A marketing toolkit, a YouTube video and a dedicated website are among the first results of STTC-backed sustainable tropical timber plans being undertaken by EU national timber trade federations. In total four federations are signed up to these STTC-backed projects to develop their national markets for sustainably sourced tropical timber and assist their members in procurement and promotional strategies; those of France, Germany, Spain and Denmark.
One of the first to report on its latest action plan activities was Le Commerce du Bois of France (LCB). It has organised regional meetings with NGO´s and leading importers to discuss key sustainable tropical timber sourcing and market development initiatives. LCB has also created a sustainable tropical timber digital toolkit which it features on its website, www.lecommercedubois.org and offers on a USB stick. It includes a directory of French tropical importers, technical and environmental guides, videos and information on the STTC.
The French association also approached 22 architectural schools to offer presentations on sourcing and construction potential of sustainable tropical wood. This, however, was the least successful of its activities. “We had difficulties mobilising architects and think this deserves strategic reflection within the STTC and European Timber Trade Federation on how to reach out to specifiers more efficiently,” said LCB Director Eric Boilley. He added that his organisation is also now proposing presentations to vocational schools providing timber-related degrees.

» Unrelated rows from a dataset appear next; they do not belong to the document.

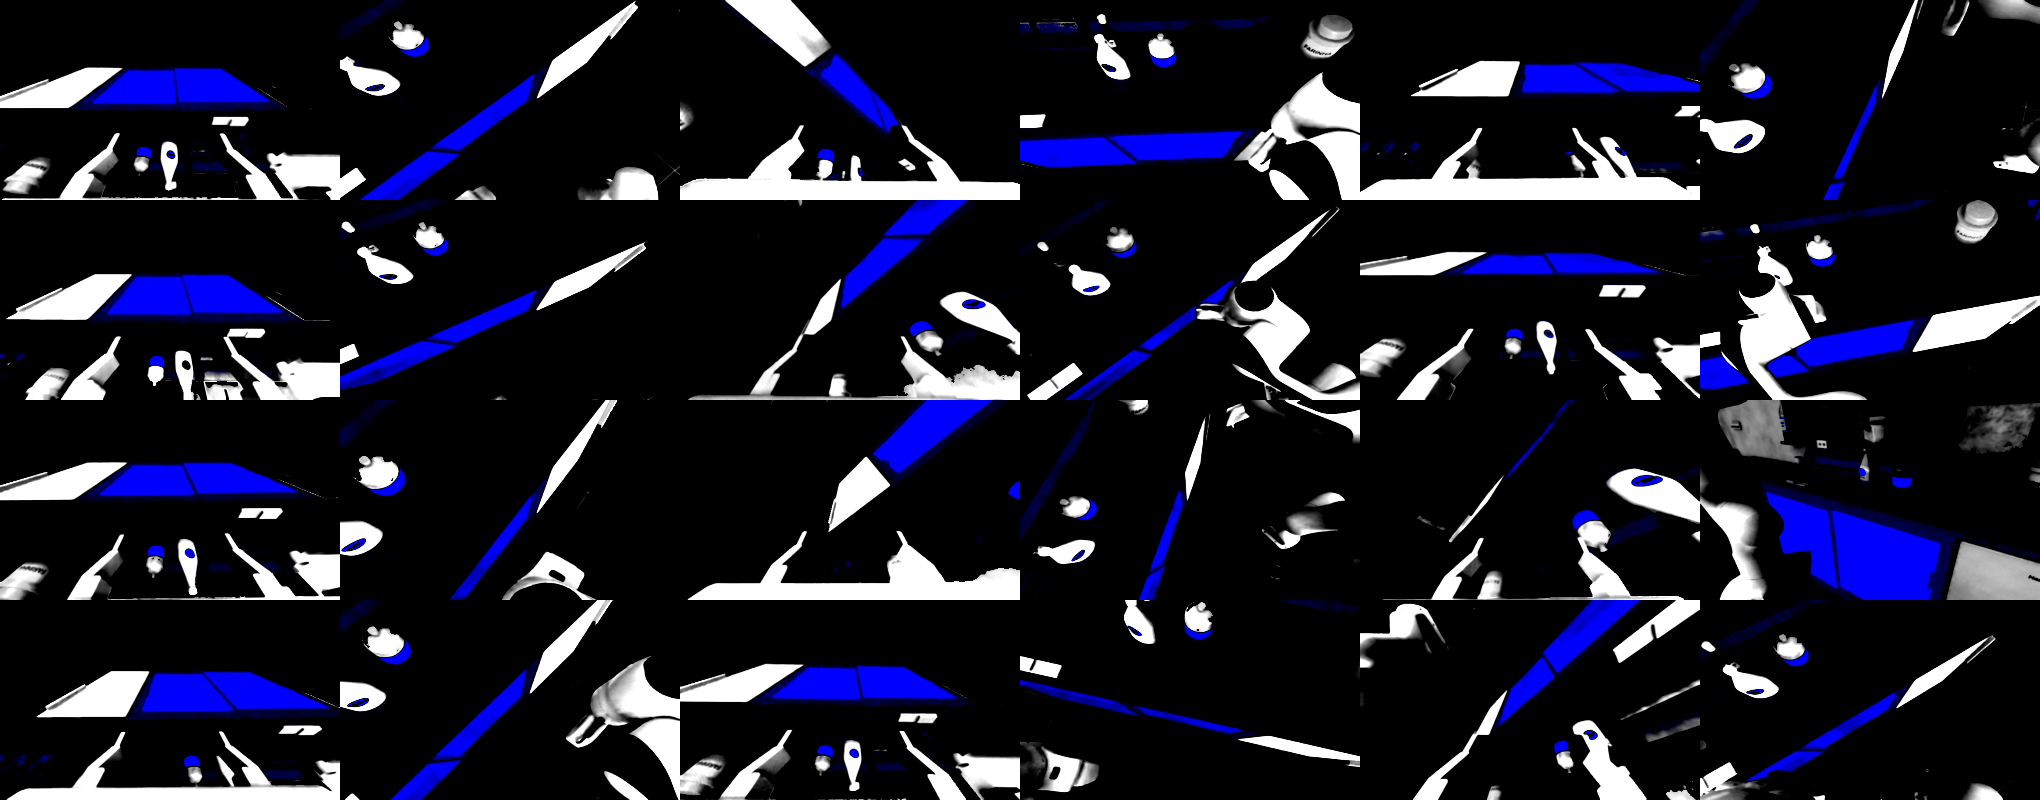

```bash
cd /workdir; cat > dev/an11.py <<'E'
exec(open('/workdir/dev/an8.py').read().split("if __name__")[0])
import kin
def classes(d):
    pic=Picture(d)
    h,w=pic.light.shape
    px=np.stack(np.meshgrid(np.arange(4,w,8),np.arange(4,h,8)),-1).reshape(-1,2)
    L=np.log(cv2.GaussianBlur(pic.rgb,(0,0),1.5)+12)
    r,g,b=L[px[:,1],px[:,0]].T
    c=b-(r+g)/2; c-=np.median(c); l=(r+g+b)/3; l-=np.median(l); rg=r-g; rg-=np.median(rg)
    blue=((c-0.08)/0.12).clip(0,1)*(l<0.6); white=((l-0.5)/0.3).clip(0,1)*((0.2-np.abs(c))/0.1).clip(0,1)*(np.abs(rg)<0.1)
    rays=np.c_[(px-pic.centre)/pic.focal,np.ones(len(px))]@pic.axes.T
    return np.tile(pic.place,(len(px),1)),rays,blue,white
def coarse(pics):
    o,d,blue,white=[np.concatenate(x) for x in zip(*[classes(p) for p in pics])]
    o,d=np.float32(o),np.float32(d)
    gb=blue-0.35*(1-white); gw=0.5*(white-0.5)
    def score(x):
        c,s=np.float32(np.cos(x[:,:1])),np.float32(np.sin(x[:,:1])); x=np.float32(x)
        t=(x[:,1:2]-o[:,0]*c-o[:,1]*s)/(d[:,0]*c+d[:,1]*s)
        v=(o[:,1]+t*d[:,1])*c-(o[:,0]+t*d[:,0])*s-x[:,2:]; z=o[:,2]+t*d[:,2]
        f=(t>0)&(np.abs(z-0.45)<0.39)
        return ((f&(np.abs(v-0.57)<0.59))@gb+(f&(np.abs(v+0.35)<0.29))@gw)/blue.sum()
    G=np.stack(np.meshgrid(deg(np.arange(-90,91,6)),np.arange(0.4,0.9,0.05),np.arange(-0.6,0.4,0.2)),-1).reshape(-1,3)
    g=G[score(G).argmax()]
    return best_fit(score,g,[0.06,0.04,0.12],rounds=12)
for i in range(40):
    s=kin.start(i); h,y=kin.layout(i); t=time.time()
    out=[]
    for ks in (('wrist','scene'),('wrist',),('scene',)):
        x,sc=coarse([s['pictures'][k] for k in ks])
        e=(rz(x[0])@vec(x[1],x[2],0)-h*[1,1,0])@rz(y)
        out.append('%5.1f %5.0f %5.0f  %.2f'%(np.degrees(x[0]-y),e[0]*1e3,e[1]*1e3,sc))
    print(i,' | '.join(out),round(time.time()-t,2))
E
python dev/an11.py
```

In Germany, the GD Holz federation has focused on the fact that commercialising tropical timber , albeit sustainable, is still “like a red rag to a bull for many people”. Consequently it has produced a consumer and specifier-targeted video for its YouTube channel. This highlights that “circumstances in many tropical timber producing countries have changed and the use of sustainable tropical timber has become a key factor in preserving global rainforests. It shows in a simple and entertaining way the benefits of using sustainably certified tropical wood,” stated GD Holz, which invites others to post it on their websites (the English version is at https://youtu.be/Atm_RUVmdHA). “It’s not possible to provide all the relevant information in a 100-second clip, but we will also be setting up a distinct information section at www.use-it-or-lose-it.org with additional facts about the positive effects of sustainable development in the use of tropical wood,” said GD Holz.
Meanwhile in Denmark, the Danish Timber Trade Federation (DTTF) has focused on “developing the base for communications about tropical timber” for its members to use in day-to-day business. “We’ve been working to elaborate and explain key messages – that sustainably sourced tropical timber is a safe and versatile material, which is readily available in the marketplace – so that members can use them consistently and repeatedly in their own communication to sell the positive story about sustainably sourced tropical timber products,” said Director Jakob Rygg Klaumann. This information toolkit is available at http://dktimber.dk/tropisk-trae. It includes facts about tropical timber, and details about legal and sustainable forest management, timber properties and applications, the link between a viable market for sustainable timber and maintaining the forest and between the latter and tackling climate change. The DTTF is particularly targeting this information to retailers as key market influencers “to help them overcome negative perceptions about tropical timber among their customers”.